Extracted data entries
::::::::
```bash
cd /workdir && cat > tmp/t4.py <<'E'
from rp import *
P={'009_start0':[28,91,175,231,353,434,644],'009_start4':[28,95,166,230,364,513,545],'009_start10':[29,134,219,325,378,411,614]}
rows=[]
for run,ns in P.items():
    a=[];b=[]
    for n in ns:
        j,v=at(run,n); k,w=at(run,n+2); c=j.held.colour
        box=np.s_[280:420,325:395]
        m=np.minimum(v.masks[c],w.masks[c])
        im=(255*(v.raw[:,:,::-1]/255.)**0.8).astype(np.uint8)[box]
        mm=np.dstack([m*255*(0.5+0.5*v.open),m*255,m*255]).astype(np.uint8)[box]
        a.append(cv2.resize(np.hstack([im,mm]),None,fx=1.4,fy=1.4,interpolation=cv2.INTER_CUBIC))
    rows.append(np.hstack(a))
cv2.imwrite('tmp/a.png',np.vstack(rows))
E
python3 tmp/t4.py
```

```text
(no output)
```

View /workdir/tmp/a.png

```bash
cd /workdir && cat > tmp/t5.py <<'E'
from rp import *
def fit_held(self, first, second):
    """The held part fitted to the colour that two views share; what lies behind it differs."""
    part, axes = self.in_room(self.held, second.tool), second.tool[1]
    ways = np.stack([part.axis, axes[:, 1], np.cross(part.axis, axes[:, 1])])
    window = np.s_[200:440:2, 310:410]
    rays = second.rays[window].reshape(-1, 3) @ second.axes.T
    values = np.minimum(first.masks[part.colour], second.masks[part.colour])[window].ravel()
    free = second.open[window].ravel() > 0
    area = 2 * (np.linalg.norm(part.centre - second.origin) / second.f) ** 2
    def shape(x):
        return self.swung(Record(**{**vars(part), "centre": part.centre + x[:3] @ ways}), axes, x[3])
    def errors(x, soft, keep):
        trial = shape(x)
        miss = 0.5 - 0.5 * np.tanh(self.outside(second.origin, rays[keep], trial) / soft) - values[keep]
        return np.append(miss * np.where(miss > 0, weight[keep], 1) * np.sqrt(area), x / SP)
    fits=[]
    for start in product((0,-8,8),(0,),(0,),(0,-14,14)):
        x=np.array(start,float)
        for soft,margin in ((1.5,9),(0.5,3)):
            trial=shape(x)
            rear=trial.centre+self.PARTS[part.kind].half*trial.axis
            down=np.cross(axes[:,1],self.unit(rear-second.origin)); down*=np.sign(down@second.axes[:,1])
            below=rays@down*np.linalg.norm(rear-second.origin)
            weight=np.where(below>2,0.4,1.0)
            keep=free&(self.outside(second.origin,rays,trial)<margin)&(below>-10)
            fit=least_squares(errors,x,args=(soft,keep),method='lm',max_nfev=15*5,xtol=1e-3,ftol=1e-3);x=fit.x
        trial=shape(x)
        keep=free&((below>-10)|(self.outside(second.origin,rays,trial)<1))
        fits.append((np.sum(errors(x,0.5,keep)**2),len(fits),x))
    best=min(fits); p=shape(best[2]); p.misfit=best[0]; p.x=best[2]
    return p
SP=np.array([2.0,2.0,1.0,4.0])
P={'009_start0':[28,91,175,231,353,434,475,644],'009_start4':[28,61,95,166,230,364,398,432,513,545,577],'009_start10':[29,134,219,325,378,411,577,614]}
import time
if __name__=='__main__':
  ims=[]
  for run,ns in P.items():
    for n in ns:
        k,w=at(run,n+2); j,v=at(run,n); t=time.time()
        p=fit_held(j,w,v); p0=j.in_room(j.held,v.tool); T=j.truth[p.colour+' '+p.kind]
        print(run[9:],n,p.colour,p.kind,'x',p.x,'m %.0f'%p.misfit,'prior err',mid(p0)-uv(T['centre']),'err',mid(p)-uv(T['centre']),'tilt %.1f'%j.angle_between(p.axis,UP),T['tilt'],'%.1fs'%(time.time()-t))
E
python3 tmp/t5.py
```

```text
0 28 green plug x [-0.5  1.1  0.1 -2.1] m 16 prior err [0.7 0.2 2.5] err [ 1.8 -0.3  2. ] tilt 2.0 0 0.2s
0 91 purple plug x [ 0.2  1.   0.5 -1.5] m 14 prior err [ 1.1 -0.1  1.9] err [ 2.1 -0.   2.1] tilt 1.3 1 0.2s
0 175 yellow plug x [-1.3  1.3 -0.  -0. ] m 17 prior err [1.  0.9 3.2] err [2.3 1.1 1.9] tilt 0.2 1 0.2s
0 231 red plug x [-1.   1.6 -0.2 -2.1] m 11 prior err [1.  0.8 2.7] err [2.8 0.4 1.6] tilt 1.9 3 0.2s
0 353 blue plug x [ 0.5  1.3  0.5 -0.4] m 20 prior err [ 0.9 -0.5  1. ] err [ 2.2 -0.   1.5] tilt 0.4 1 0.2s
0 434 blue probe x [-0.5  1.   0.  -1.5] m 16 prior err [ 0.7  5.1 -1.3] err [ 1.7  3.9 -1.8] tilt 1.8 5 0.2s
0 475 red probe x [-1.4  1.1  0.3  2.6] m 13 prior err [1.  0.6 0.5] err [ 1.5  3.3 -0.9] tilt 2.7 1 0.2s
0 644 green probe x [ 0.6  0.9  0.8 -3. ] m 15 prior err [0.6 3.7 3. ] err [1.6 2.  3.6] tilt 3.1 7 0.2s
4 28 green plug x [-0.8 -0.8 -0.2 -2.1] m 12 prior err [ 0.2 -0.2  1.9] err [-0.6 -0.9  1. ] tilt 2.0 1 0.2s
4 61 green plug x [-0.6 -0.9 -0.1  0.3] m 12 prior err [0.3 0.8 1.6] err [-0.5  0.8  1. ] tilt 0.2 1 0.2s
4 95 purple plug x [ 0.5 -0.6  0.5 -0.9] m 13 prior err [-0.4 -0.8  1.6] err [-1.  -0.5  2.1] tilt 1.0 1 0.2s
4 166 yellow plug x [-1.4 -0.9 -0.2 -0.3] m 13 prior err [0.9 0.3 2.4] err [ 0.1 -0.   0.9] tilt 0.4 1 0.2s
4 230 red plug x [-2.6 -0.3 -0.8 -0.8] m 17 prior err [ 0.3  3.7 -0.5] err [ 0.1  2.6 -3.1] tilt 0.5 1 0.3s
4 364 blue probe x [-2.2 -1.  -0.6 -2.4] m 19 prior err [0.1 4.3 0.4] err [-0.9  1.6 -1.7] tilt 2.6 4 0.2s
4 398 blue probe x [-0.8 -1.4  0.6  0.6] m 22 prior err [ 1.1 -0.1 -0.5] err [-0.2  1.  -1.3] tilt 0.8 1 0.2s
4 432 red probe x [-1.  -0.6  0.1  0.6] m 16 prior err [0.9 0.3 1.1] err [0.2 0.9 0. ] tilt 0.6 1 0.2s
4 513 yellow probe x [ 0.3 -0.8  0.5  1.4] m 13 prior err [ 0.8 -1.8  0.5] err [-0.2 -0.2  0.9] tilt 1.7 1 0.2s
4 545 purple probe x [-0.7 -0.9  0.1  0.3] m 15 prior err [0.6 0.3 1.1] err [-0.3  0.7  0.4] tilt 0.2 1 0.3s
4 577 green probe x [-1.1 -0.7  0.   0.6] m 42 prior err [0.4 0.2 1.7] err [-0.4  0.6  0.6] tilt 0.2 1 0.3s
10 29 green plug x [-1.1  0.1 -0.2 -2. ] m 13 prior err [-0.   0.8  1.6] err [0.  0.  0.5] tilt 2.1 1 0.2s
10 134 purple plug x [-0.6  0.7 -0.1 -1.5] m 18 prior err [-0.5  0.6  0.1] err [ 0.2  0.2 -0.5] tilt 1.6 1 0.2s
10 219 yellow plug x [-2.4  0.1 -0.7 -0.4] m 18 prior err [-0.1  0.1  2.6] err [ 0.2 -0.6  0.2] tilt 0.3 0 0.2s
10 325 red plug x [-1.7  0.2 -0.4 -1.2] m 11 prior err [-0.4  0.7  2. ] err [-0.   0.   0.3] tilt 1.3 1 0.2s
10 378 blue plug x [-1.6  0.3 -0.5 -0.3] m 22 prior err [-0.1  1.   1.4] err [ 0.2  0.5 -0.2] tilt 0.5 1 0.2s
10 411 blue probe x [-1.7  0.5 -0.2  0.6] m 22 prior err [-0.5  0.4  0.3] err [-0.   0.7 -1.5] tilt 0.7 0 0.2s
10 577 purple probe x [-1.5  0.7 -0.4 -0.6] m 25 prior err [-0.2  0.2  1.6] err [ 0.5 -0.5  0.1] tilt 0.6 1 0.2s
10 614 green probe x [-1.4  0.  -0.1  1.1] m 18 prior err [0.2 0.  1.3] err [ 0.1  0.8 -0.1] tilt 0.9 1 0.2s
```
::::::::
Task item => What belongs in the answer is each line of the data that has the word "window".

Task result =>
    window = np.s_[200:440:2, 310:410]
    rays = second.rays[window].reshape(-1, 3) @ second.axes.T
    values = np.minimum(first.masks[part.colour], second.masks[part.colour])[window].ravel()
    free = second.open[window].ravel() > 0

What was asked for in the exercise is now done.